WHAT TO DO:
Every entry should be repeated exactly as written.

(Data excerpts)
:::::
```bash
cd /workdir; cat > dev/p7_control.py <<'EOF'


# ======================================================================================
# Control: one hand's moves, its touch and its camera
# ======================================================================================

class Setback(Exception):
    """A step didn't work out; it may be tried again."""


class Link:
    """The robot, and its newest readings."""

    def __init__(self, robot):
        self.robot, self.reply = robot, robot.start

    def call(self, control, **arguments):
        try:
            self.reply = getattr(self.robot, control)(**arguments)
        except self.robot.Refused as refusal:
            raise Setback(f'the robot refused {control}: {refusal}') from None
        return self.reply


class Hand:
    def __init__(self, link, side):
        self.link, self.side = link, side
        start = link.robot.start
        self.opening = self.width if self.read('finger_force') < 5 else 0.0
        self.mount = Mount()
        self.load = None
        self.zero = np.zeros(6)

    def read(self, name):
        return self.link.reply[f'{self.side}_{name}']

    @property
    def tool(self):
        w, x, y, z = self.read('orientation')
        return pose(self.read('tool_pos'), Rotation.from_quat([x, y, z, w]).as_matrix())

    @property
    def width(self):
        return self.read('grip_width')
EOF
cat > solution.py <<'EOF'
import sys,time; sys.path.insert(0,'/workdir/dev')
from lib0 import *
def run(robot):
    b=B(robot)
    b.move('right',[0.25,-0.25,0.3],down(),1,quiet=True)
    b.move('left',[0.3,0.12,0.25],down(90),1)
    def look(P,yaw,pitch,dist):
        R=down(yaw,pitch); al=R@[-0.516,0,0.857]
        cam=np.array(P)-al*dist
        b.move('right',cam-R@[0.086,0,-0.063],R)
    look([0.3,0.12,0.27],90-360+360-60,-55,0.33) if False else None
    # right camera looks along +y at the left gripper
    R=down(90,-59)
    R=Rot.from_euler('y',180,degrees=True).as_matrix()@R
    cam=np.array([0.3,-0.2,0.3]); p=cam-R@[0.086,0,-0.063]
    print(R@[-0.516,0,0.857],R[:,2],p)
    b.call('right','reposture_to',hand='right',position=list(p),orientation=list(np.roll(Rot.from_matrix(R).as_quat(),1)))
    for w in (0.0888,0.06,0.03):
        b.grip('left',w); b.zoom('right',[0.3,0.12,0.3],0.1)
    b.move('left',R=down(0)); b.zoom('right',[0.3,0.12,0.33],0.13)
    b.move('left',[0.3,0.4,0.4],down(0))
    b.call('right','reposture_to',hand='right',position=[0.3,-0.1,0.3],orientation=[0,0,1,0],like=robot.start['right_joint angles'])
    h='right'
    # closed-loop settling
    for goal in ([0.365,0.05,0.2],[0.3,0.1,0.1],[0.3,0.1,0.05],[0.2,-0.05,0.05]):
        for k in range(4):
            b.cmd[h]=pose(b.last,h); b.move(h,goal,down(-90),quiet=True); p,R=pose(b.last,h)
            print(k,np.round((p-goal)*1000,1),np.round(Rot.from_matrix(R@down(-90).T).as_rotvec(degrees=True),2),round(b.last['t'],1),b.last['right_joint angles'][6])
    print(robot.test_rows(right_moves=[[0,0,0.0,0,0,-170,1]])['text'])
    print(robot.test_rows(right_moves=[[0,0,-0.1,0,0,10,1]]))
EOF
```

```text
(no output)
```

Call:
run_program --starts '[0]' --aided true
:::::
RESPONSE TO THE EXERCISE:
```bash
cd /workdir; cat > dev/p7_control.py <<'EOF'


# ======================================================================================
# Control: one hand's moves, its touch and its camera
# ======================================================================================

class Setback(Exception):
    """A step didn't work out; it may be tried again."""


class Link:
    """The robot, and its newest readings."""

    def __init__(self, robot):
        self.robot, self.reply = robot, robot.start

    def call(self, control, **arguments):
        try:
            self.reply = getattr(self.robot, control)(**arguments)
        except self.robot.Refused as refusal:
            raise Setback(f'the robot refused {control}: {refusal}') from None
        return self.reply


class Hand:
    def __init__(self, link, side):
        self.link, self.side = link, side
        start = link.robot.start
        self.opening = self.width if self.read('finger_force') < 5 else 0.0
        self.mount = Mount()
        self.load = None
        self.zero = np.zeros(6)

    def read(self, name):
        return self.link.reply[f'{self.side}_{name}']

    @property
    def tool(self):
        w, x, y, z = self.read('orientation')
        return pose(self.read('tool_pos'), Rotation.from_quat([x, y, z, w]).as_matrix())

    @property
    def width(self):
        return self.read('grip_width')
EOF
cat > solution.py <<'EOF'
import sys,time; sys.path.insert(0,'/workdir/dev')
from lib0 import *
def run(robot):
    b=B(robot)
    b.move('right',[0.25,-0.25,0.3],down(),1,quiet=True)
    b.move('left',[0.3,0.12,0.25],down(90),1)
    def look(P,yaw,pitch,dist):
        R=down(yaw,pitch); al=R@[-0.516,0,0.857]
        cam=np.array(P)-al*dist
        b.move('right',cam-R@[0.086,0,-0.063],R)
    look([0.3,0.12,0.27],90-360+360-60,-55,0.33) if False else None
    # right camera looks along +y at the left gripper
    R=down(90,-59)
    R=Rot.from_euler('y',180,degrees=True).as_matrix()@R
    cam=np.array([0.3,-0.2,0.3]); p=cam-R@[0.086,0,-0.063]
    print(R@[-0.516,0,0.857],R[:,2],p)
    b.call('right','reposture_to',hand='right',position=list(p),orientation=list(np.roll(Rot.from_matrix(R).as_quat(),1)))
    for w in (0.0888,0.06,0.03):
        b.grip('left',w); b.zoom('right',[0.3,0.12,0.3],0.1)
    b.move('left',R=down(0)); b.zoom('right',[0.3,0.12,0.33],0.13)
    b.move('left',[0.3,0.4,0.4],down(0))
    b.call('right','reposture_to',hand='right',position=[0.3,-0.1,0.3],orientation=[0,0,1,0],like=robot.start['right_joint angles'])
    h='right'
    # closed-loop settling
    for goal in ([0.365,0.05,0.2],[0.3,0.1,0.1],[0.3,0.1,0.05],[0.2,-0.05,0.05]):
        for k in range(4):
            b.cmd[h]=pose(b.last,h); b.move(h,goal,down(-90),quiet=True); p,R=pose(b.last,h)
            print(k,np.round((p-goal)*1000,1),np.round(Rot.from_matrix(R@down(-90).T).as_rotvec(degrees=True),2),round(b.last['t'],1),b.last['right_joint angles'][6])
    print(robot.test_rows(right_moves=[[0,0,0.0,0,0,-170,1]])['text'])
    print(robot.test_rows(right_moves=[[0,0,-0.1,0,0,10,1]]))
EOF
```

```text
(no output)
```

Call:
run_program --starts '[0]' --aided true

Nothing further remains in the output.